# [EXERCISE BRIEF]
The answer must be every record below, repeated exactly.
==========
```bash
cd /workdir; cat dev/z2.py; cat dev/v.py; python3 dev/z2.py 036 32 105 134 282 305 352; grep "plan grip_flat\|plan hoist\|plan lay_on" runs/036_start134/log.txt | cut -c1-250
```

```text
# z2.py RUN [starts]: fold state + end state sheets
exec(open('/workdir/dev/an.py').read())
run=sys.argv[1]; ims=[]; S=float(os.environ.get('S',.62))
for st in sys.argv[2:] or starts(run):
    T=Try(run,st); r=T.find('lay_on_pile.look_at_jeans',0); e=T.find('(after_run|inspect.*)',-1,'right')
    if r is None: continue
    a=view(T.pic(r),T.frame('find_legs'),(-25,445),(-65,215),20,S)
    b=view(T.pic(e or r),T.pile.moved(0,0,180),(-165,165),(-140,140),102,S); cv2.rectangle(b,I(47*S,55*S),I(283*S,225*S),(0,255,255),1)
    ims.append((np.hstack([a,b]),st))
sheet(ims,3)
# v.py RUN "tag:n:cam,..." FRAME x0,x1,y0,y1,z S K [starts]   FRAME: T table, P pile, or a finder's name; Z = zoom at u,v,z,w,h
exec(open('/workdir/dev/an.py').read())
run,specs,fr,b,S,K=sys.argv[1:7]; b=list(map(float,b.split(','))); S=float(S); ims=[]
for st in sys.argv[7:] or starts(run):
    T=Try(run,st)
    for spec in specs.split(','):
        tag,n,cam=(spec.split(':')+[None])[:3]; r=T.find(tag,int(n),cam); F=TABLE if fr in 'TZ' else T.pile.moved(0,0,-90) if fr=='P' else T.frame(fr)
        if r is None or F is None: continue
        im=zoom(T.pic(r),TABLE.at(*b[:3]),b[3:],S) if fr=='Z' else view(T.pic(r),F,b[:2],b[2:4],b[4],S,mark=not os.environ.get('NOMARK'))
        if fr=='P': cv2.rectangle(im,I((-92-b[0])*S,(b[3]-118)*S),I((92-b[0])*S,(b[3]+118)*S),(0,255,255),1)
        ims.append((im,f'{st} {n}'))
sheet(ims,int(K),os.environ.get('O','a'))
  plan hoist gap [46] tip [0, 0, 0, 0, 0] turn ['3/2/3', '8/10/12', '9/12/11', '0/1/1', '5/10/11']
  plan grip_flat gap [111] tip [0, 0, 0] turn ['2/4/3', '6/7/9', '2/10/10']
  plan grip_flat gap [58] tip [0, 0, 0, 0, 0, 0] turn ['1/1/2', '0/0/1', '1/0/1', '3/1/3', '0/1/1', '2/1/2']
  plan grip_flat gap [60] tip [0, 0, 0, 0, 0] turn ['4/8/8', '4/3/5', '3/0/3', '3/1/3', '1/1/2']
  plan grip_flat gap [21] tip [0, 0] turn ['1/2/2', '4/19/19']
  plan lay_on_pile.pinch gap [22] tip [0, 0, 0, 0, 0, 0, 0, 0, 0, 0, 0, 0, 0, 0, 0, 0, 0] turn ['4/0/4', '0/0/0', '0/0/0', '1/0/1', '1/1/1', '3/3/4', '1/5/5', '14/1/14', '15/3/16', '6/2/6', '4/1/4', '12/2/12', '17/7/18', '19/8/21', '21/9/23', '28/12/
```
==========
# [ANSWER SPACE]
```bash
cd /workdir; cat dev/z2.py; cat dev/v.py; python3 dev/z2.py 036 32 105 134 282 305 352; grep "plan grip_flat\|plan hoist\|plan lay_on" runs/036_start134/log.txt | cut -c1-250
```

```text
# z2.py RUN [starts]: fold state + end state sheets
exec(open('/workdir/dev/an.py').read())
run=sys.argv[1]; ims=[]; S=float(os.environ.get('S',.62))
for st in sys.argv[2:] or starts(run):
    T=Try(run,st); r=T.find('lay_on_pile.look_at_jeans',0); e=T.find('(after_run|inspect.*)',-1,'right')
    if r is None: continue
    a=view(T.pic(r),T.frame('find_legs'),(-25,445),(-65,215),20,S)
    b=view(T.pic(e or r),T.pile.moved(0,0,180),(-165,165),(-140,140),102,S); cv2.rectangle(b,I(47*S,55*S),I(283*S,225*S),(0,255,255),1)
    ims.append((np.hstack([a,b]),st))
sheet(ims,3)
# v.py RUN "tag:n:cam,..." FRAME x0,x1,y0,y1,z S K [starts]   FRAME: T table, P pile, or a finder's name; Z = zoom at u,v,z,w,h
exec(open('/workdir/dev/an.py').read())
run,specs,fr,b,S,K=sys.argv[1:7]; b=list(map(float,b.split(','))); S=float(S); ims=[]
for st in sys.argv[7:] or starts(run):
    T=Try(run,st)
    for spec in specs.split(','):
        tag,n,cam=(spec.split(':')+[None])[:3]; r=T.find(tag,int(n),cam); F=TABLE if fr in 'TZ' else T.pile.moved(0,0,-90) if fr=='P' else T.frame(fr)
        if r is None or F is None: continue
        im=zoom(T.pic(r),TABLE.at(*b[:3]),b[3:],S) if fr=='Z' else view(T.pic(r),F,b[:2],b[2:4],b[4],S,mark=not os.environ.get('NOMARK'))
        if fr=='P': cv2.rectangle(im,I((-92-b[0])*S,(b[3]-118)*S),I((92-b[0])*S,(b[3]+118)*S),(0,255,255),1)
        ims.append((im,f'{st} {n}'))
sheet(ims,int(K),os.environ.get('O','a'))
  plan hoist gap [46] tip [0, 0, 0, 0, 0] turn ['3/2/3', '8/10/12', '9/12/11', '0/1/1', '5/10/11']
  plan grip_flat gap [111] tip [0, 0, 0] turn ['2/4/3', '6/7/9', '2/10/10']
  plan grip_flat gap [58] tip [0, 0, 0, 0, 0, 0] turn ['1/1/2', '0/0/1', '1/0/1', '3/1/3', '0/1/1', '2/1/2']
  plan grip_flat gap [60] tip [0, 0, 0, 0, 0] turn ['4/8/8', '4/3/5', '3/0/3', '3/1/3', '1/1/2']
  plan grip_flat gap [21] tip [0, 0] turn ['1/2/2', '4/19/19']
  plan lay_on_pile.pinch gap [22] tip [0, 0, 0, 0, 0, 0, 0, 0, 0, 0, 0, 0, 0, 0, 0, 0, 0] turn ['4/0/4', '0/0/0', '0/0/0', '1/0/1', '1/1/1', '3/3/4', '1/5/5', '14/1/14', '15/3/16', '6/2/6', '4/1/4', '12/2/12', '17/7/18', '19/8/21', '21/9/23', '28/12/
```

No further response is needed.